Allora uno scriba si avvicinò e gli disse: «Maestro, ti seguirò dovunque tu vada». Gli rispose Gesù: «Le volpi hanno le loro tane e gli uccelli del cielo i loro nidi, ma il Figlio dell’uomo non ha dove posare il capo».
E un altro dei suoi discepoli gli disse: «Signore, permettimi di andare prima a seppellire mio padre». Ma Gesù gli rispose: «Seguimi, e lascia che i morti seppelliscano i loro morti».
Parola del Signore
Commento al Vangelo di Don Luigi Maria Epicoco
Inevitabilmente quando incontriamo il Signore nella nostra vita, cerchiamo di mettere delle condizioni. Dio deve servirci a qualcosa, diversamente non sapremo cosa farcene. Ad esempio deve servire a darmi tutte le sicurezze che non ho, a curare tutte le mie precarietà, a sanare ogni mia paura. Questa credo sia l’intenzione di fondo dello scriba che per primo si avvicina a Gesù nel Vangelo di oggi: “«Maestro, io ti seguirò dovunque tu andrai». Gli rispose Gesù: «Le volpi hanno le loro tane e gli uccelli del cielo i loro nidi, ma il Figlio dell'uomo non ha dove posare il capo»”. Che tradotto significa: “Se mi cerchi perché stai cercando sicurezze, sappi che io sono innanzitutto colui che toglie le sicurezze e costringe al viaggio”. Gesù non serve a rassicurarci, ma a darci un motivo per cui affrontare tutta la precarietà della vita. Il Dio che tiriamo fuori nel momento del bisogno scompare immediatamente dopo aver risolto il nostro bisogno, ma il Dio di Gesù Cristo, il Dio reale non ci lascia mai non solo nella cattiva sorte, ma anche nella buona. La Sua non è una luce che ci immaginiamo per affrontare il buio, ma è una luce che è con noi anche in pieno giorno. Non è un modo per evitare la vita, ma esattamente un modo per affrontarla.
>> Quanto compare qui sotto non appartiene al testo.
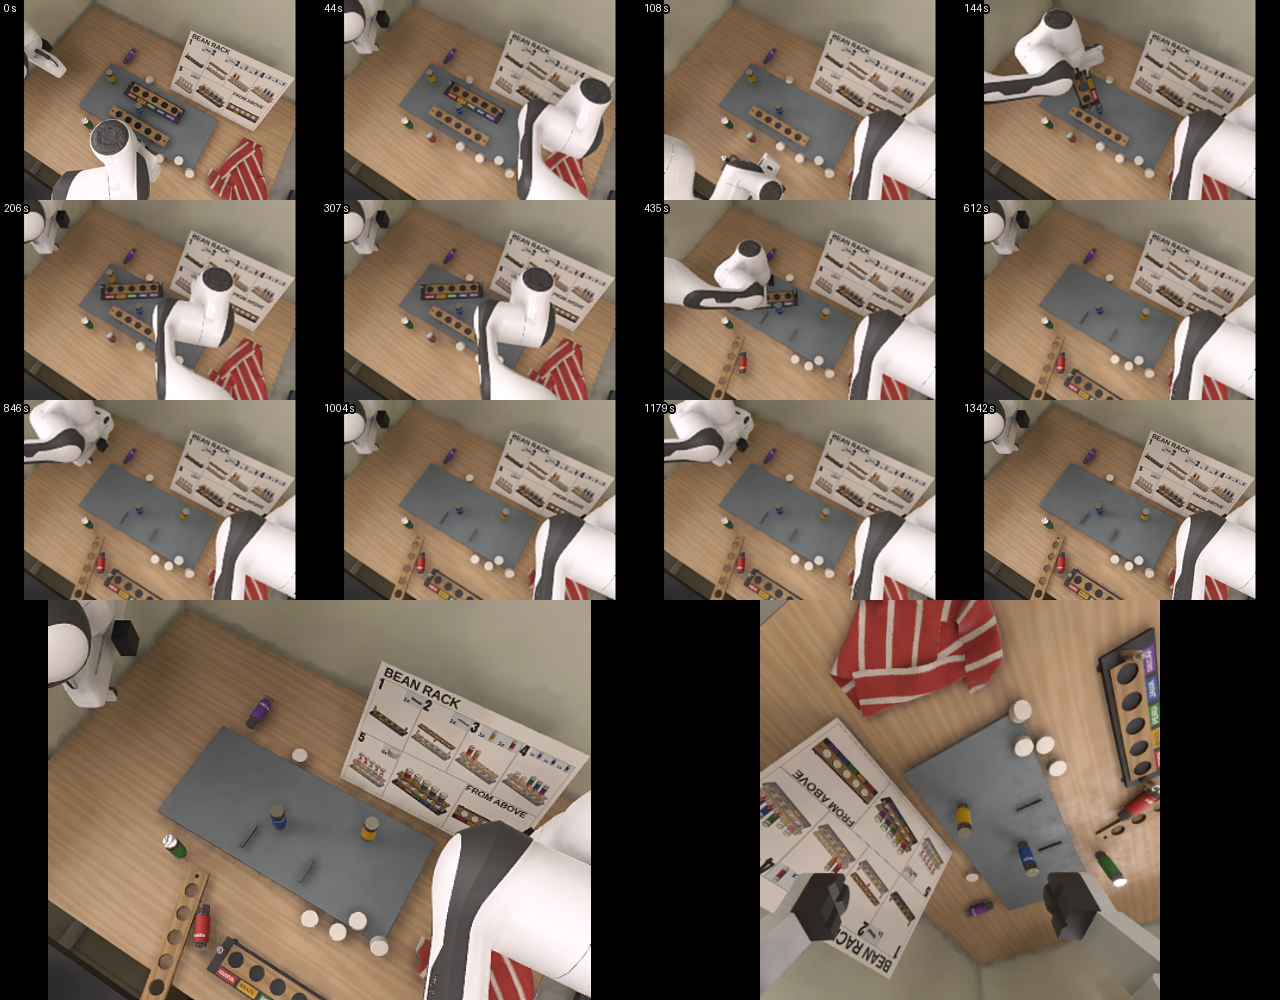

Nessuno può essere Suo discepolo se cerca solo un “punto d’appoggio”. Si può essere Suoi discepoli solo se si accetta che Egli sia compagno di viaggio e non fuga. Allo stesso tempo non si può seguirlo pensando che ci sarà un giorno in cui potremmo farlo e sarebbe bello farlo, ma che questo giorno non è mai oggi ma sempre domani. Ogni giorno domani. Ogni giorno con un “valido” motivo per cui ci diciamo che Lo prenderemo sul serio ma non appena avremmo finito di “seppellire una faccenda” in sospeso: “«Signore, permettimi di andar prima a seppellire mio padre». Ma Gesù gli rispose: «Seguimi e lascia i morti seppellire i loro morti»”. Se ti sei accorto che oggi il Signore ti sta dicendo una cosa vera, allora non rimandare, fai ciò che è giusto oggi. Attendere in questo caso non è pazienza ma fallimento.